Receptor-mediated interactions
In spite of tremendous pharmaceutical interest in the details of interactions of regulatory peptides with their specific receptors on cell membranes, the details are still poorly understood. Data on binding of about a dozen of peptides to receptors embedded in dodecylphosphocholine micelles suggest that: (i) upon binding to its receptor a ligand may interact with the lipid bilayer around the receptor; (ii) interactions with cell membranes involve 4 to 12 amino acid residues of a peptide, which are included in 4 to 33 amino acids-long segments of its molecules, and only 4 to 5 amino acids-long motifs interact in the entirety with a membrane.
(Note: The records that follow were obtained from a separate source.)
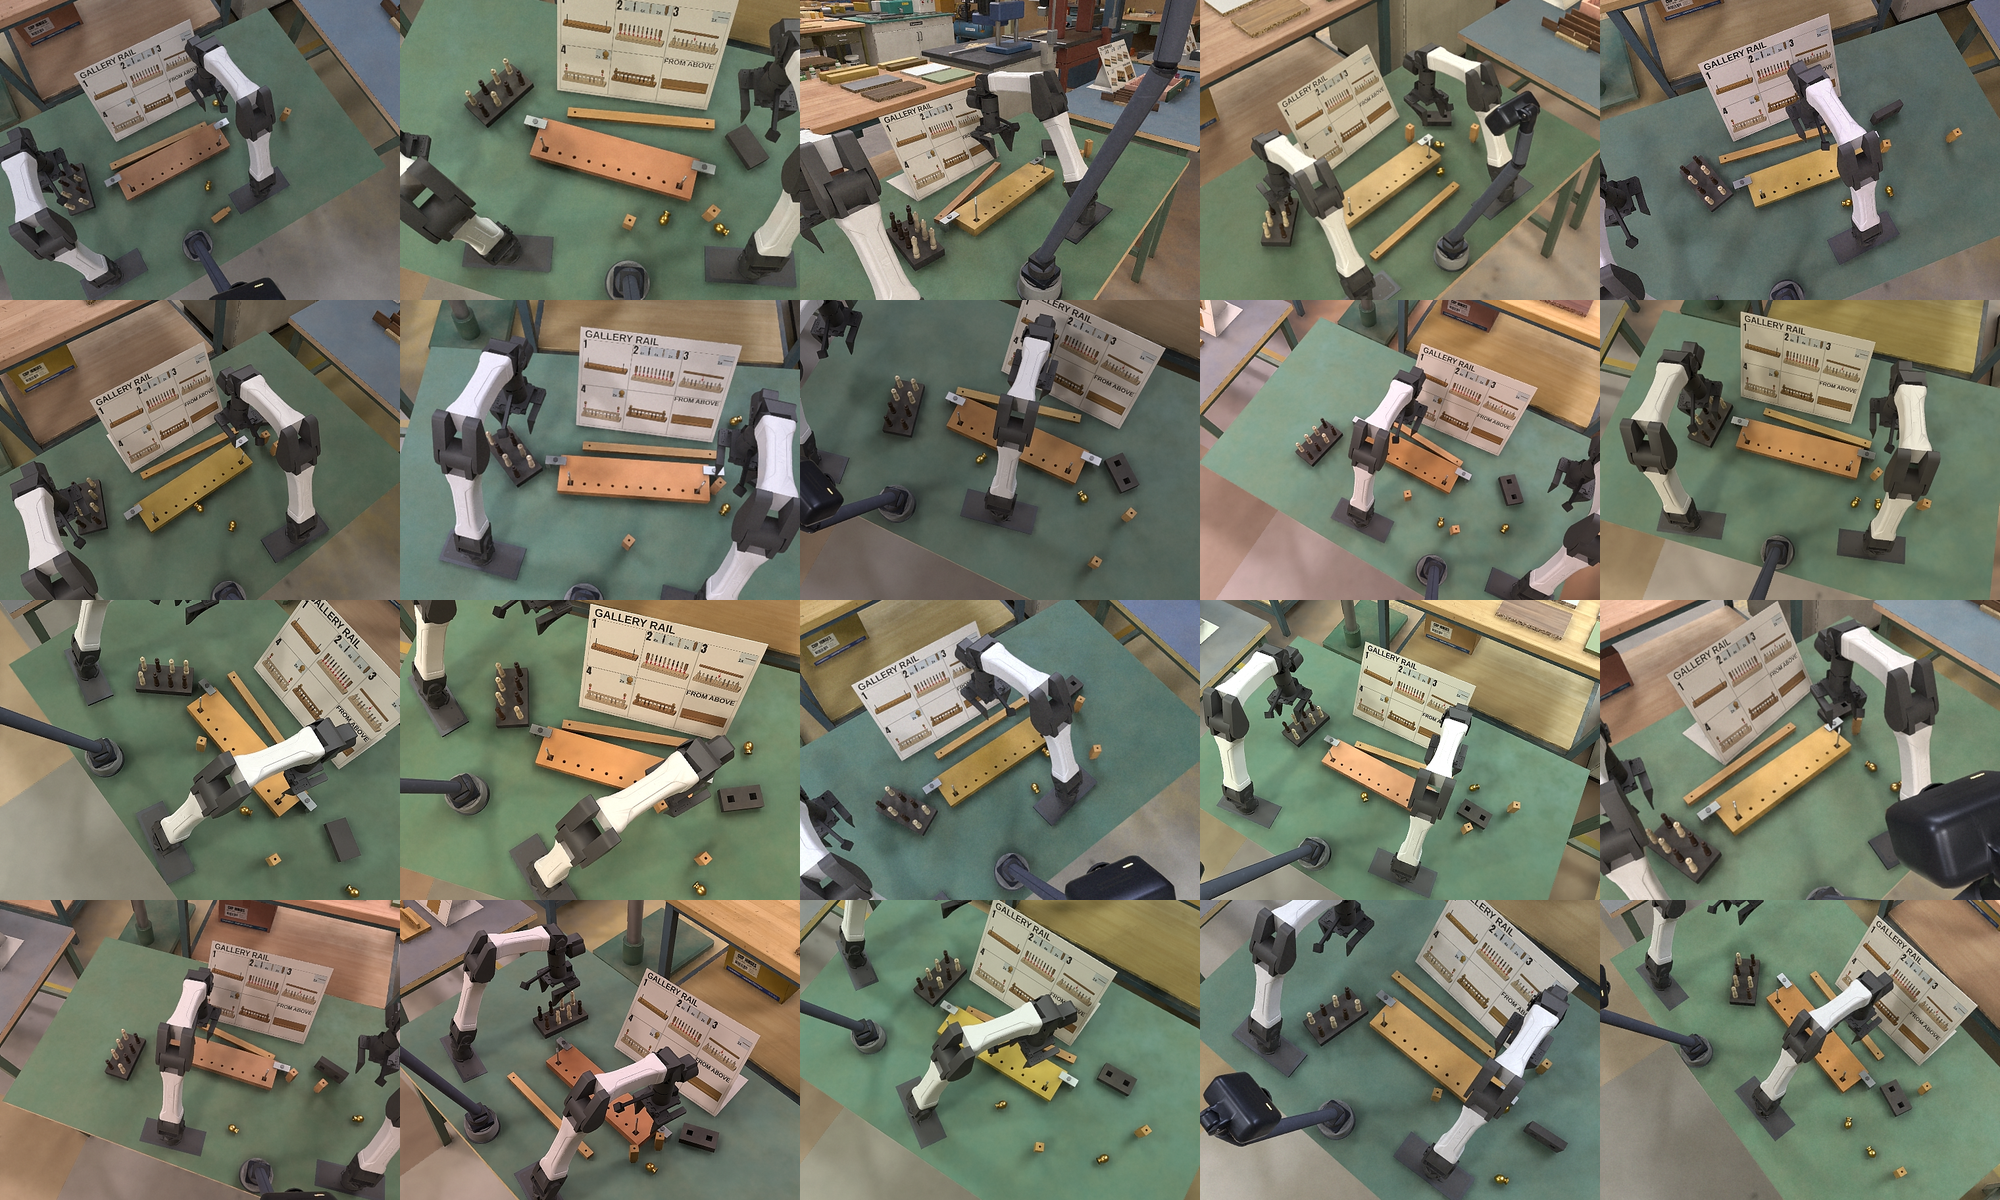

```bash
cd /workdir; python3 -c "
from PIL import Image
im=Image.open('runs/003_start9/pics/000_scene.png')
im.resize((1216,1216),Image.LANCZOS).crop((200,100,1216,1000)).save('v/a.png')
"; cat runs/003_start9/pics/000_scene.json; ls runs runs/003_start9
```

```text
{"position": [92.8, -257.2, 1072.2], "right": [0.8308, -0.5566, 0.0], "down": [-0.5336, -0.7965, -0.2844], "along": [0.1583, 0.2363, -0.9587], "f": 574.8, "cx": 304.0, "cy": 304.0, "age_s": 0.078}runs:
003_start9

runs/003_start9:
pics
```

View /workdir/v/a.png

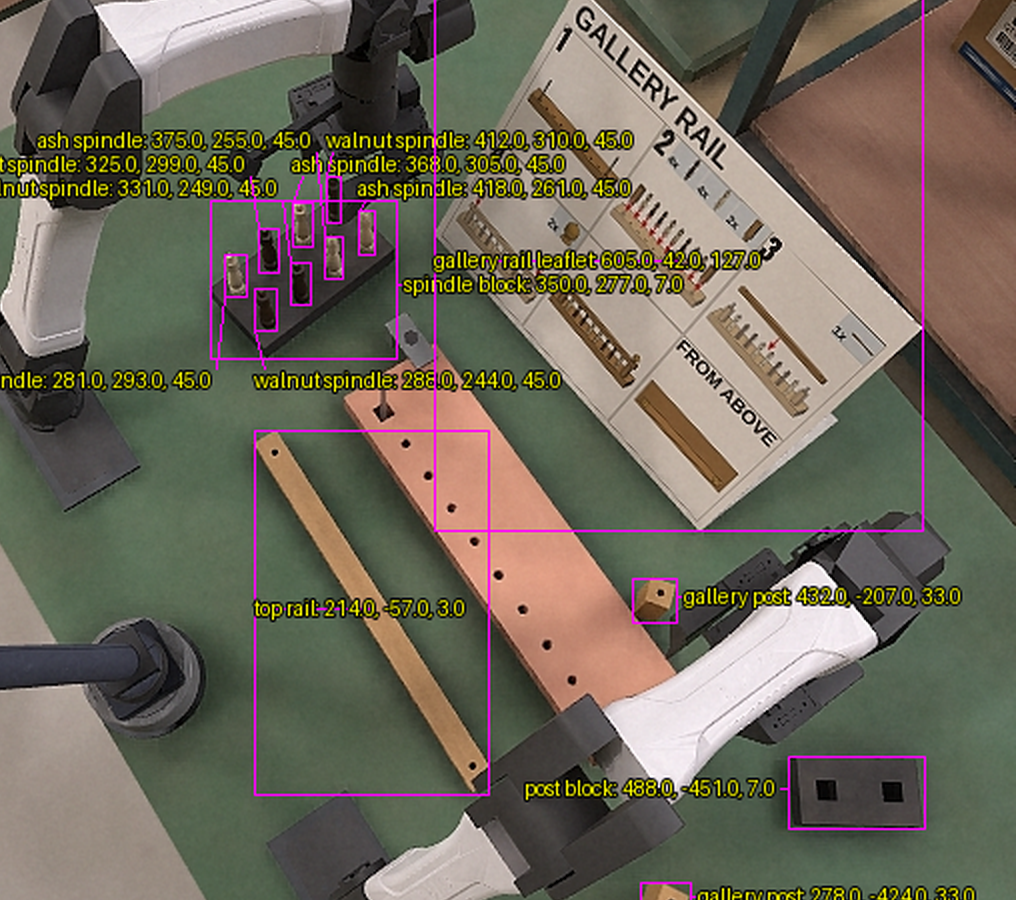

Non-receptor-medicated interactions
Non-receptor-mediated interactions are more common for short-chain regulatory peptides. By fitting to the major groove of DNA molecules (Fig. 1 N), a short peptide may influence the transcription of strictly defined genes (see Ch. 3), which makes one of the basic principles of the epigenetic regulation of physiological functions by peptides (Fig. 1 O). This mechanism will be considered in more detail in Ch. 3; however, generally it conforms to the following scheme [45]:
CPPs → gene expression → protein synthesis → physiological changes, e.g. ageing
Although the physiological significance of peptide bonds is widely recognized, the role of peptides, especially short-chain ones, in the physiological regulation is underestimated. Regulation involving separate amino acids might be at work quite early in the evolution of prokaryotes. For example, the regulatory effects of amino acids of the proliferation of bacteria are known. With the advent of the peptide bond, there emerged the possibility to write down in a peptide molecule much more information to be conferred to a target cell. This provided for a more specific regulation of cell functions.
Summary
Regulatory peptides emerge largely by the enzymatic cleavage of their precursor proteins synthesized at ribosomes. For short-chain peptides, a non-ribosomal mechanism of their synthesis cannot be ruled out.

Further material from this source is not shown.